The Great Eastern Ranges (GER) is a large landscape connectivity conservation initiative established in 2007. It was created to address habitat degradation, loss, and fragmentation across eastern Australia.

Although parts of the Great Eastern Ranges are well protected by national parks and reserves, much of the rich biodiversity along the ranges is found on private and public lands outside of protected areas. Research shows that the conventional approach of prioritizing the conservation of isolated patches of habitat in national parks is not sufficient by itself to ensure the long-term survival and adaptability of wildlife populations and the resilience and integrity of ecosystems – connectivity (the degree to which landscapes and seascapes allow species to move freely and ecological processes to function unimpeded) between landscapes and natural systems is critical.
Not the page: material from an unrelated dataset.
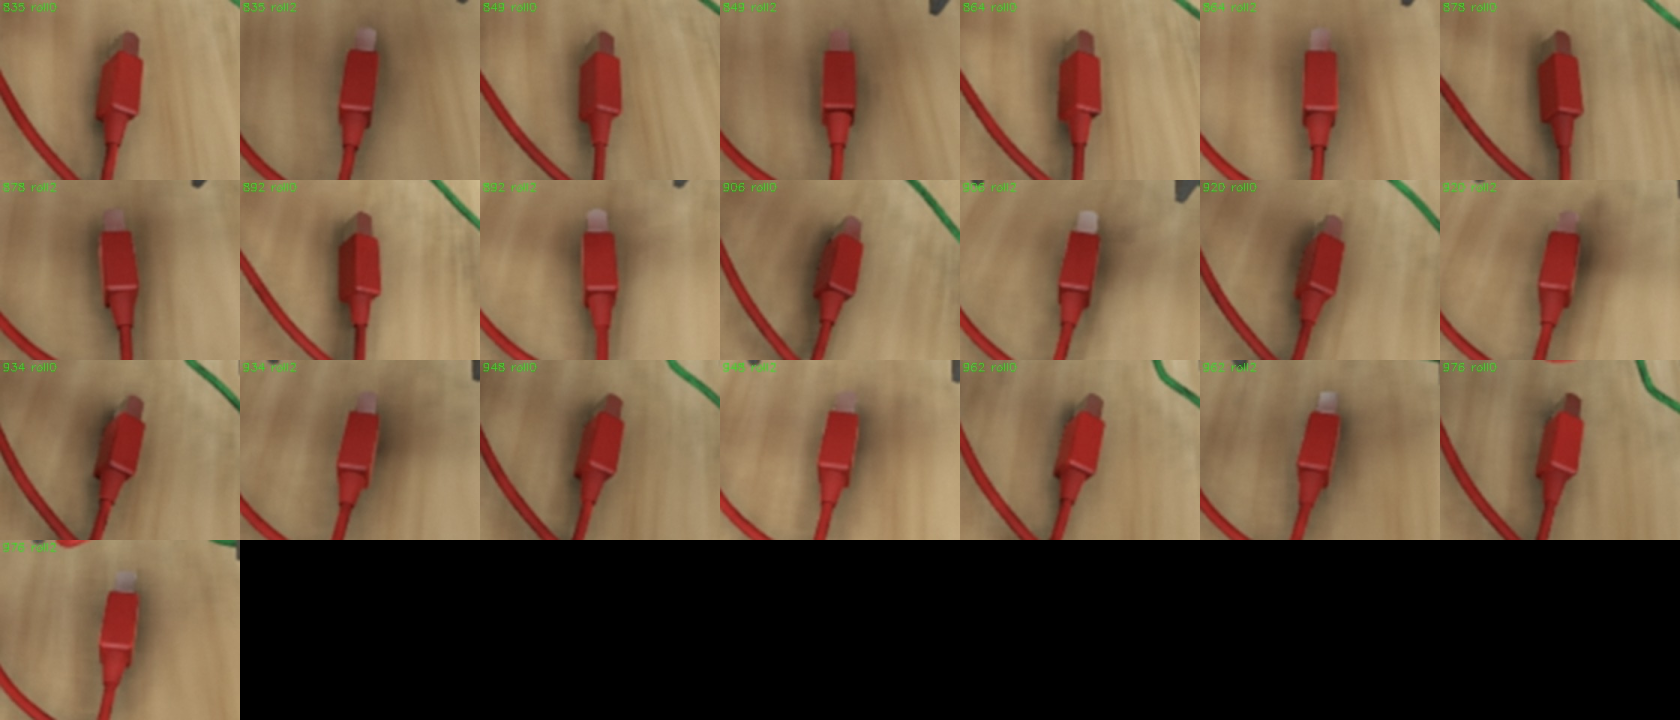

GER takes a community-led approach to conservation. Through the organization's regionally based partnerships, GER engages landholders and local communities in projects that protect, connect, and regenerate priority landscapes and ecosystems. These landscapes have been selected through spatial analysis on the basis that they contain important habitat connections and climate refugia for wildlife, and the high diversity of plants and animals that occur within them.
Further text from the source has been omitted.